90% of deaths from breast cancer and other solid tumours are caused by cancer metastasis. Breast cancer metastasis is mainly due to Circulating tumour cells (CTCs) that shed from the main tumour, enter the circulation, and spread to other organs for tumour regrowth, a process known as “metastatic seeding.” When these cells develop into multicellular CTC clusters which then acquire changes in these normal pathways and change to CSC characteristics, the risk of metastasis increases 20–100-fold. 

A demonstration of this theory of CSCs using a simple blood transplant with “purified” bone marrow in combination with chemotherapy in breast cancer patients:

In the early 1980’s and 90’s, many breast cancer patients were given high-dose chemotherapy to eradicate the disease. These patients were “rescued” with an infusion of their own bone marrow cells, which were taken prior to chemotherapy, as the chemotherapy also killed the blood and immune stem cells. However, high-dose chemotherapy was not offered in metastatic disease along with the bone marrow transplant. The issue was that most these patients’ bone marrow samples also included cancer stem cells because cancer stem cells had disseminated throughout the body.

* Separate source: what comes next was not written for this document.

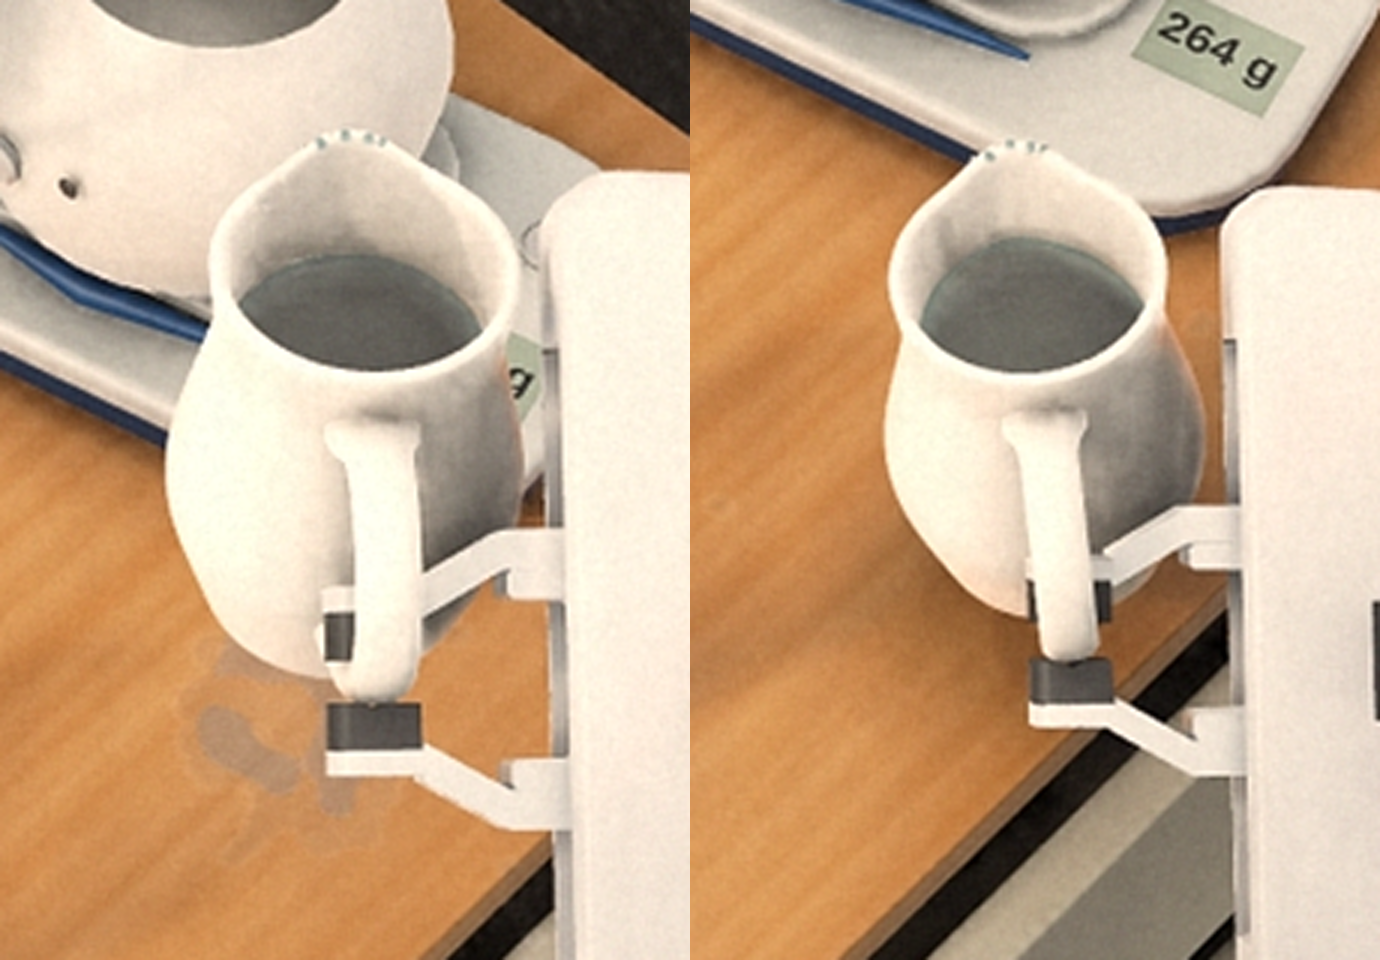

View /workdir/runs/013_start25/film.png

Researchers at Stanford in 2011 chose to purify the bone marrow stem cells by removing any roaming cancer cells and regular blood by using antibodies that recognised newly discovered markers on the surface of the blood stem cells. They used this in 22 women with metastatic breast cancer who enrolled in the experiment from December 1996 to February 1998 and were then treated with this pure population of stem cells. They also used unpurified bone marrow as the usual treatment in another 74 women with metastatic breast cancer. The years went by as they waited. In the experimental group, 22% of women survived disease-free after 5-10 years; in the control group, only 9% survived after 2 years.

Currently, the development of CSC-targeting drugs, vaccinations, antibodies, and CAR-T cells all aim to block these processes in CSCs. The results of numerous CSC clinical trials in metastatic breast cancer have been encouraging. Although these methods for targeting CSCs are still hindered by a few challenges, which should soon be overcome; it will open new possibilities for the treatment of cancer patients.

Breast cancer stem cells can alter their internal plasticity programmes and exterior facial features in several dynamic ways, just like circulating tumour stem cells, to adapt to difficult situations, including therapies and metastasis. In order for us to create the best defences against their evasion and spread, targeting these dangerous cancer cells with novel medicines, and ultimately saving the lives of patients; we must be aware of every trick and strategy that circulating tumour stem cells use.

References

No references were used in the creation of this article.